A nossa sociedade reverencia aqueles que se superam, os “self-made”, aqueles que sozinhos constroem, reconstroem, erguem. Assim e para quem está no polo oposto, pedir ajuda torna-se um sinal de debilidade que muitos não querem revelar. Desta forma, temos os que são, de forma evidente, descartados pela sociedade e aqueles que se “auto-descartam” sofrendo em silêncio. Uma das virtudes do programa SEMÁFORO é permitir, de forma discreta, identificar necessidades “ocultas” presentes no interior das nossas organizações
POR CARLOS JOÃO DIOGO

A primeira vez que tive contacto com o programa SEMÁFORO, a ser dinamizado pela ACEGE, pareceu-me de imediato um contributo extremamente relevante para as organizações e, no meu papel de gestor, logo percebi que me poderia ajudar muito. O que aqui partilho é parte da reflexão que fiz ao contactar com este programa e que despertou a minha vontade de participar.

Uma das (muitas) dificuldades que encontramos no trabalho social é a identificação das situações de pobreza não evidente. São visíveis, ao percorrer as nossas ruas, muitas situações que “gritam” as necessidades: de alimentos, de habitação, de cuidados de saúde (física e mental), de integração na sociedade e tantas outras. Mas isso está diante dos nossos olhos. Na verdade, um dos grandes desafios que enfrentamos é identificar e ajudar aqueles que precisam e que não têm “aspecto” de necessitados.

O trabalho social usa muitas estratégias para fazer esta identificação, mas as dificuldades encontradas são também variadas. A pressão social para manter a aparência, apesar das dificuldades, não é a menor delas. Pedir ajuda é sinal de fraqueza, de imaturidade, de incapacidade de resolver os próprios problemas. A nossa sociedade reverencia aqueles que se superam, os “self-made”, aqueles que sozinhos constroem, reconstroem, erguem.

A facilidade com que endeusamos este tipo de indivíduos tem o efeito de, pelas razões simétricas, rejeitarmos ou – usando as palavras do Papa Francisco – descartarmos quem está no polo oposto. Pedir ajuda torna-se assim um sinal de debilidade que muitos não querem revelar. Assim, temos as pessoas que são evidentemente descartadas pela sociedade de que todos fazemos parte; e temos as pessoas que se “auto-descartam” sofrendo em silêncio e, muitas vezes, durante demasiado tempo.

O programa SEMAFÓRO tem a virtude de permitir, de forma discreta, identificar necessidades não evidentes, que muitos de nós, com responsabilidades de gestão, não sonhamos que existem mesmo debaixo dos nossos narizes. Há, em todas as organizações, pessoas cujas vidas – histórias de vida – não são conhecidas por quem com elas partilha o dia-a-dia.

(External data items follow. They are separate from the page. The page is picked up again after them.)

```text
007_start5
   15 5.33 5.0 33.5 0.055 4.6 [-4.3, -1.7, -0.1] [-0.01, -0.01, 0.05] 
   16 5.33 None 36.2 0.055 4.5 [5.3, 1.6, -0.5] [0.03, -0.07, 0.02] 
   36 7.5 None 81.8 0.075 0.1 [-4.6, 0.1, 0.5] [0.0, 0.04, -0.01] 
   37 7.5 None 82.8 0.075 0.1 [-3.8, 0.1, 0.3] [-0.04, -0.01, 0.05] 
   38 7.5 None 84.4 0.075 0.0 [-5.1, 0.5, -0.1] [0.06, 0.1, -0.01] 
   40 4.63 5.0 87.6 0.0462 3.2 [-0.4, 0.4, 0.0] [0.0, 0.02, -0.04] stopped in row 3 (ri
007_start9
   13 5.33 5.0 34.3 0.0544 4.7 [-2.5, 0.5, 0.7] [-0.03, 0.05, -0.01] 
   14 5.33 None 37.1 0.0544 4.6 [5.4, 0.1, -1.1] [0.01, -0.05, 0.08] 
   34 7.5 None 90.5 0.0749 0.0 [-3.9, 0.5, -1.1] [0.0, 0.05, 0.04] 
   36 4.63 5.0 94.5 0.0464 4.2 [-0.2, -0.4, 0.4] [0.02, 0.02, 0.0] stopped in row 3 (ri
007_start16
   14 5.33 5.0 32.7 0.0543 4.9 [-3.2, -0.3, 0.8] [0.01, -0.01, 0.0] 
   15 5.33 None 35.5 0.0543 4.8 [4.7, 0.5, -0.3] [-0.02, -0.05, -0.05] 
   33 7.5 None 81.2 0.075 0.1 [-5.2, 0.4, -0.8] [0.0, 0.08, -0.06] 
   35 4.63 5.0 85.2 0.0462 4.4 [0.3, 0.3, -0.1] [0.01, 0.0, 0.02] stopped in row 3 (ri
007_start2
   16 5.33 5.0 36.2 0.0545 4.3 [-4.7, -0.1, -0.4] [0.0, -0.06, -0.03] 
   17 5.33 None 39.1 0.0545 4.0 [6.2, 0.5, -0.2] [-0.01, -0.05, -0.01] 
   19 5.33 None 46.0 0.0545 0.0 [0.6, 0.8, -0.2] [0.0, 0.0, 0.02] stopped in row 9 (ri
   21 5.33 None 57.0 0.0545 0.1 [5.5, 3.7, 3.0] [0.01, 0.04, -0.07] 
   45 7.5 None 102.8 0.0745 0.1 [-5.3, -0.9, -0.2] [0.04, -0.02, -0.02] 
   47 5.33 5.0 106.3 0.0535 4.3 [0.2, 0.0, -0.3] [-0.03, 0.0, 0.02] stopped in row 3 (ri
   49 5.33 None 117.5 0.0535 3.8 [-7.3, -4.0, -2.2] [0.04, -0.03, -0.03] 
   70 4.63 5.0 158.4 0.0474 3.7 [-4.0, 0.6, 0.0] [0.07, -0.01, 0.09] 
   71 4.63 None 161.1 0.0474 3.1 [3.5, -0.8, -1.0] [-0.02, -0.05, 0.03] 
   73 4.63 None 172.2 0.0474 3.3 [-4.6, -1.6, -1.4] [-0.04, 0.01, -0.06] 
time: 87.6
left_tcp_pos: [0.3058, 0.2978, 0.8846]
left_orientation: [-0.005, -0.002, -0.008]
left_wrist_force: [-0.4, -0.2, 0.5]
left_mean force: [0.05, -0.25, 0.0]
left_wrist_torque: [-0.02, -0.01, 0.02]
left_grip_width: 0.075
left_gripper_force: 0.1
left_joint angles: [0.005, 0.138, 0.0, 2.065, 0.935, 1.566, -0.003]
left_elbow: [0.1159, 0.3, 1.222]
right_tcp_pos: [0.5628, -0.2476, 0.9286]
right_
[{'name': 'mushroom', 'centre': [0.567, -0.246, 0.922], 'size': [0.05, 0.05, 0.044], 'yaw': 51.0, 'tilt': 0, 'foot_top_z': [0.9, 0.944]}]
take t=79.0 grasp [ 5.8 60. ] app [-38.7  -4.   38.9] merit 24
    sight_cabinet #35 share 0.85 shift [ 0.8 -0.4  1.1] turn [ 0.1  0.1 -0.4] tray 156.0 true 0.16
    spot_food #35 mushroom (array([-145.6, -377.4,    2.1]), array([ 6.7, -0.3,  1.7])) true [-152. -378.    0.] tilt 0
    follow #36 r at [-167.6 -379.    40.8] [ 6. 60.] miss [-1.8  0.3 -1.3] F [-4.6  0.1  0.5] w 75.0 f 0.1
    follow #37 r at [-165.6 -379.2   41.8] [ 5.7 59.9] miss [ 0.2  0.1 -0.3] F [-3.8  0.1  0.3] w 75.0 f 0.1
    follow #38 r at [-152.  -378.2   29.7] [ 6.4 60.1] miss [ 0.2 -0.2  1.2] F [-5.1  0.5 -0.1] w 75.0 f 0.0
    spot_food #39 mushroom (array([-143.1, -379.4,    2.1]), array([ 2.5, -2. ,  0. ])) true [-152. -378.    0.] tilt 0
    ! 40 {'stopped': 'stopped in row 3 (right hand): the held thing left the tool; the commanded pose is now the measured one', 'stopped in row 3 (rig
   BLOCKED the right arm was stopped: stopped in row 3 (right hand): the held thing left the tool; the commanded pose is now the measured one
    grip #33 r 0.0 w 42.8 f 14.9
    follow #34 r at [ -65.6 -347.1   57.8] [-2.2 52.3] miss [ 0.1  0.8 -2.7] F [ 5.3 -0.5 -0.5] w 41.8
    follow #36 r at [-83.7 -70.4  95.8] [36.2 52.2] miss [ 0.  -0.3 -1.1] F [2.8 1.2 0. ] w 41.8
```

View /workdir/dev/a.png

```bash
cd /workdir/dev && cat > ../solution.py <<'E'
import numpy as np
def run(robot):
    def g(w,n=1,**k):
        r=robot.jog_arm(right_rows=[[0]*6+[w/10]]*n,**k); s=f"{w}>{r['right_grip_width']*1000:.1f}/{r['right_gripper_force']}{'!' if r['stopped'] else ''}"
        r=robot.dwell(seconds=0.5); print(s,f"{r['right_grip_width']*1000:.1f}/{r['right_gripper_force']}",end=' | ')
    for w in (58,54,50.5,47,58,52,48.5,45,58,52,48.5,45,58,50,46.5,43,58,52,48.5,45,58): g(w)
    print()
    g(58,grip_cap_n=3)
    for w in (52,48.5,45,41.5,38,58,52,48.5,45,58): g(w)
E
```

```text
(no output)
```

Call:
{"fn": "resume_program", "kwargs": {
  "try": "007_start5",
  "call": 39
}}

Num tempo em que o Papa Francisco nos convoca para (re)aprender a sinodalidade, precisamos desenvolver muito mais a nossa capacidade de escutar. Escutar o outro com todo o nosso ser para podermos realmente caminhar com ele. Esta é uma dimensão que não é habitualmente associada aos grandes líderes: vistos como grandes oradores, mobilizadores, inspiradores, audazes… nunca (ou quase nunca) como grandes escutadores.

Assim, quando e como podemos considerar a escuta como um factor crítico na liderança e gestão das nossas organizações? Quem nunca considerou estar a perder o tempo – com a consequente falta de eficácia – dedicado a ouvir os outros? Só ouvir. Ouvir sem intenção de retorquir, de corrigir, de clarificar. Ouvir para pensar; ouvir para pensar e agir.

É este também um dos contributos que o SEMÁFORO traz: uma forma discreta e efectiva de escutar. Não só de escutar, mas também de direccionar a ajuda adequada para as pessoas que sejam identificadas. Escutar bem, para agir bem.

Em resumo, este programa tem estas e outras características que o tornam numa ferramenta muito interessante para os gestores das organizações empresariais e sociais. Para uns, porque lhes permite conhecer mais a fundo as suas pessoas; para outros porque é uma forma de identificar as necessidades de ajuda não evidentes. Por isso o considero ser uma iniciativa de grande valor social e com um potencial de impacto muito significativo na vida das organizações e das pessoas que delas fazem parte.